LAIG's Board nominees have the experience to implement this turnaround plan. LAIG's nominees have significant experience as investors in, and founders of, successful multi hundred million dollar companies, and particularly in the energy industry in Latin America with an emphasis on Argentina. They would bring to Crown Point unique and much needed experience to ensure that the Company's value is preserved and that additional value is created. Additional information on LAIG's Board nominees is available below under "Proxy Solicitation".
LAIG's turnaround plan will also result in a better alignment of interests between Management and shareholders, increased accountability, greater transparency and more clarity in communicating to the market the future strategy of the Company, each of which is currently lacking with the current Board and Management.
Failure to take decisive action will lead to continued impairment of the Company's value.
We look forward to receiving your support at this critical time.
Yours very truly
Jorge de Pablo
LAIG Oil Investments
Proxy Solicitation
LAIG is publicly soliciting proxies for the meeting of shareholders in reliance upon the public broadcast exemption to the solicitation requirements under section 9.2(4) of National Instrument 51-102 – Continuous Disclosure Obligations ("NI 51-102") and applicable Canadian corporate laws. The information that follows in this section is provided in accordance with corporate and securities laws applicable to public broadcast solicitations.
This solicitation is being made by or on behalf of LAIG and not by or on behalf of the management of Crown Point. LAIG has beneficial ownership over 6,943,200 shares or approximately 6.7% of the outstanding shares of Crown Point.
LAIG will bear all costs and expenses associated with this solicitation and will seek reimbursement from Crown Point for expenses reasonably incurred in connection with the requisitioning and solicitation of proxies for the meeting.
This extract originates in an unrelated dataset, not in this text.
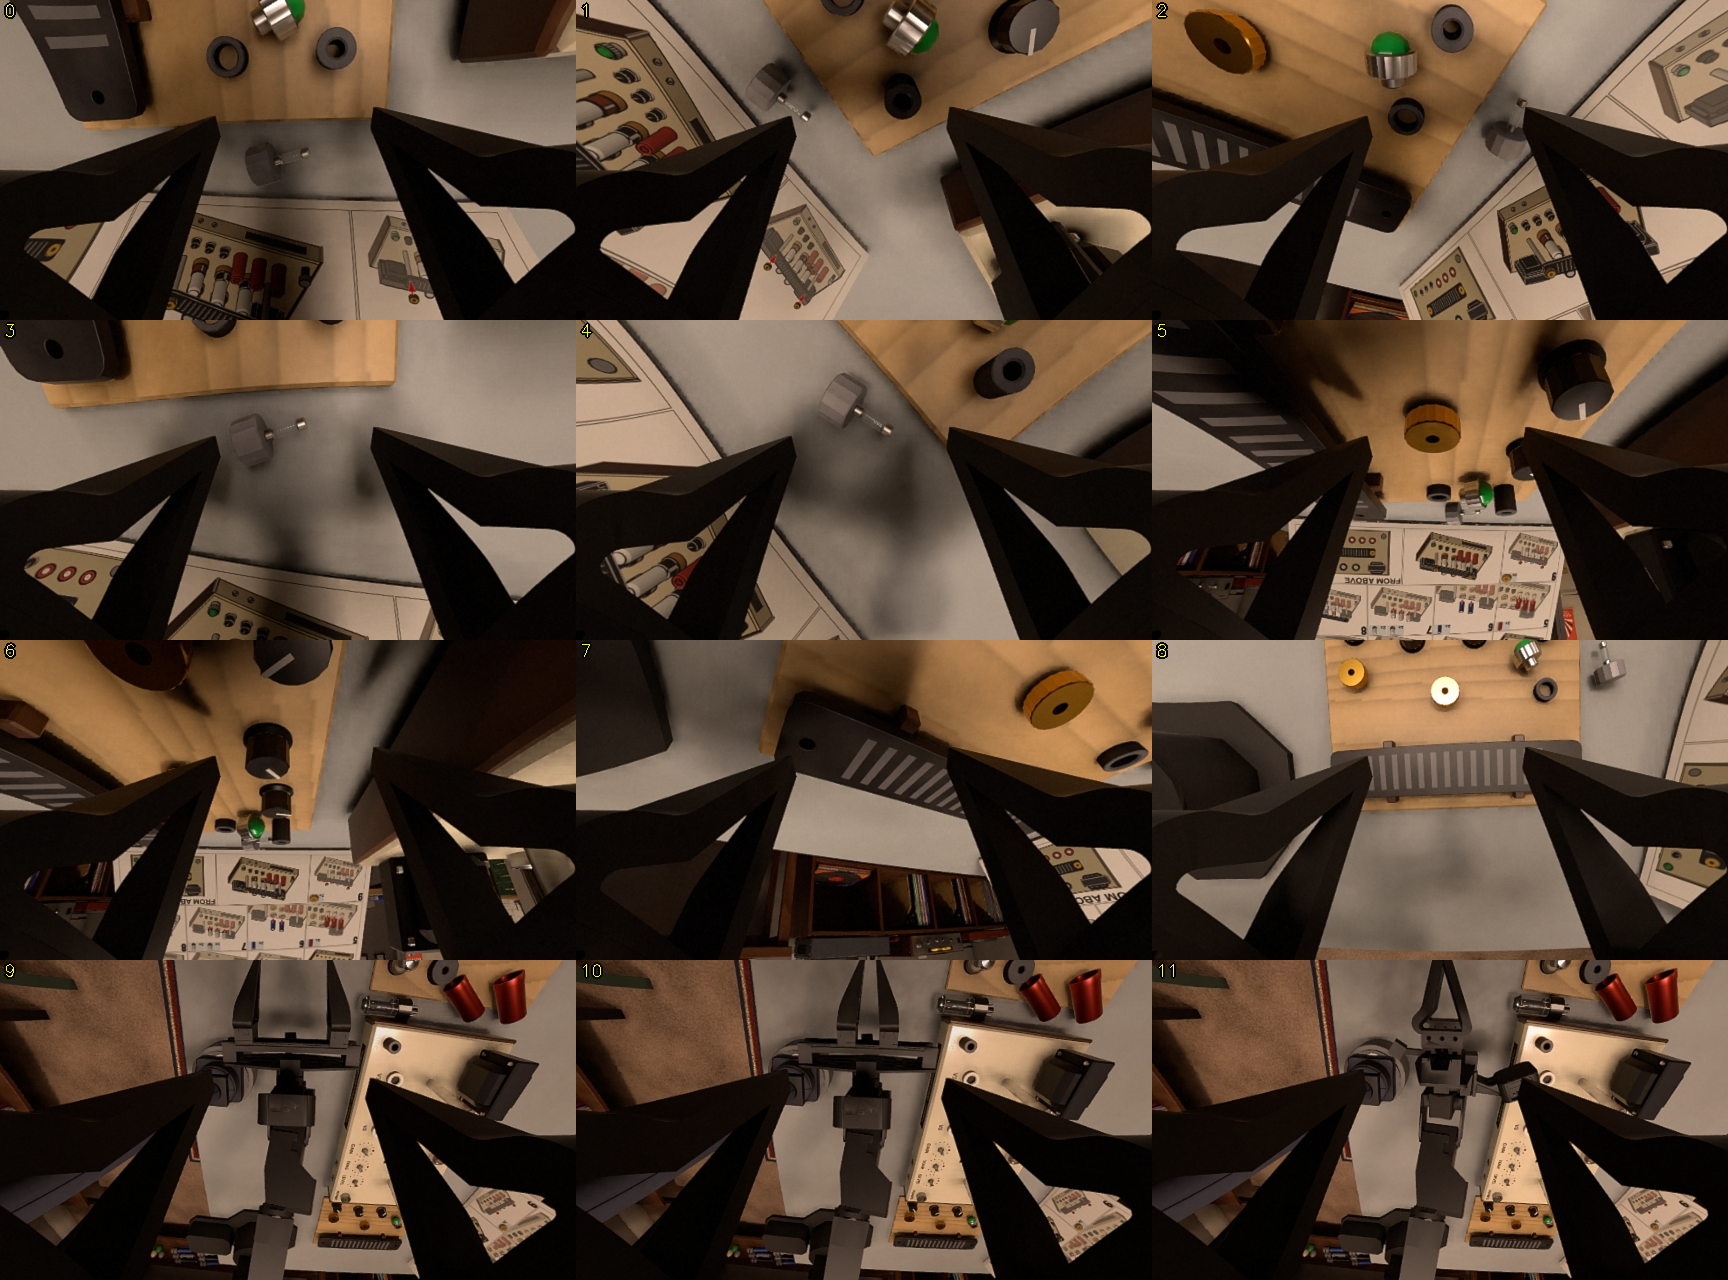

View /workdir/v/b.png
LAIG may solicit proxies by way of public broadcast, including through press releases, speeches or publications and by any other manner permitted under applicable laws. LAIG may engage the services of one or more agents and authorize other persons to assist it in soliciting proxies on behalf of LAIG. Shareholders appointing LAIG as their proxy holder for the meeting may subsequently revoke such appointment by depositing an instrument in writing executed by the shareholder or by the shareholder's attorney authorized in writing, as the case may be: (i) at the registered office of Crown Point at any time up to and including the last business day preceding the day the meeting of Crown Point shareholders or any adjournment or postponement of the meeting is to be held, or (ii) with the chairman of the meeting prior to its commencement on the day of the meeting or any adjournment or postponement of the meeting; or in any other manner permitted by law.
The registered office of Crown Point is located at 2400, 525-8th Avenue S.W., Calgary, Alberta, T2P 1G1 and its head office is located at Suite 1600, 700 – 6th Avenue S.W., Calgary, Alberta, T2P 0T8.
LAIG's Nominees
As set out in LAIG's requisition, LAIG's nominees (the "LAIG Nominees") are Ruben Maltoni, Alejandro Rojas and Jorge de Pablo. The table below sets out, in respect of each LAIG Nominee, his name, city and country of residence, his principal occupation, business or employment within the five preceding years, and the number of Crown Point shares beneficially owned, or controlled or directed, directly or indirectly, by such nominee.
Name, Province and Country of Residence |
Present Principal Occupation and Occupation over Past Five Years |
Number of Common Shares Beneficially Owned or Controlled1 |
Jorge de Pablo, |
President of LAIG Investments, a private investment company focused on the Latin American energy, infrastructure and natural resources sectors |
3,471,600 shares2 |
Alejandro Rojas, |
Co-Founder of Armada Capital, a boutique asset manager |
3,471,600 shares2 |
Ruben Maltoni |
Consultant and advisor |
Nil |
1 |
As at November 30, 2014. |
2 |
The shares are held by LAIG Oil Investments, a subsidiary of LAIG, which is controlled by Mr. de Pablo (President) and Mr. Rojas (Director). |
If elected, each LAIG Nominee will hold office until the next annual general meeting of Crown Point shareholders, or until his successor is duly elected or appointed. Each of the LAIG Nominees is qualified to be a director under the Business Corporations Act (Alberta) and has consented to act as a director of Crown Point. Additional biographical information of each LAIG Nominee is provided below.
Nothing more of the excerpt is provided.